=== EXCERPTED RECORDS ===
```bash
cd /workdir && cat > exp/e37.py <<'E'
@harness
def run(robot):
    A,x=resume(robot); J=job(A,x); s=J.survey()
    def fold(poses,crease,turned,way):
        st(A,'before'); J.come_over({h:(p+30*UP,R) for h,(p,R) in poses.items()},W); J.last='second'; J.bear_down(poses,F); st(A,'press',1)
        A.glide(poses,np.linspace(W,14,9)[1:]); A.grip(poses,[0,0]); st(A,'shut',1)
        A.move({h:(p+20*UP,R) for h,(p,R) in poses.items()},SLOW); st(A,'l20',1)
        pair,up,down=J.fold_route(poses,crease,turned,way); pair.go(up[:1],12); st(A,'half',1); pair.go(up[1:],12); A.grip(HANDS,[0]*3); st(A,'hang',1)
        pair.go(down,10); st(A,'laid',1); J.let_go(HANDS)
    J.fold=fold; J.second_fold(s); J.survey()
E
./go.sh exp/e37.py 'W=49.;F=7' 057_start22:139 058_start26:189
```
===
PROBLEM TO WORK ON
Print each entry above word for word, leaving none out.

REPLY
```bash
cd /workdir && cat > exp/e37.py <<'E'
@harness
def run(robot):
    A,x=resume(robot); J=job(A,x); s=J.survey()
    def fold(poses,crease,turned,way):
        st(A,'before'); J.come_over({h:(p+30*UP,R) for h,(p,R) in poses.items()},W); J.last='second'; J.bear_down(poses,F); st(A,'press',1)
        A.glide(poses,np.linspace(W,14,9)[1:]); A.grip(poses,[0,0]); st(A,'shut',1)
        A.move({h:(p+20*UP,R) for h,(p,R) in poses.items()},SLOW); st(A,'l20',1)
        pair,up,down=J.fold_route(poses,crease,turned,way); pair.go(up[:1],12); st(A,'half',1); pair.go(up[1:],12); A.grip(HANDS,[0]*3); st(A,'hang',1)
        pair.go(down,10); st(A,'laid',1); J.let_go(HANDS)
    J.fold=fold; J.second_fold(s); J.survey()
E
./go.sh exp/e37.py 'W=49.;F=7' 057_start22:139 058_start26:189
```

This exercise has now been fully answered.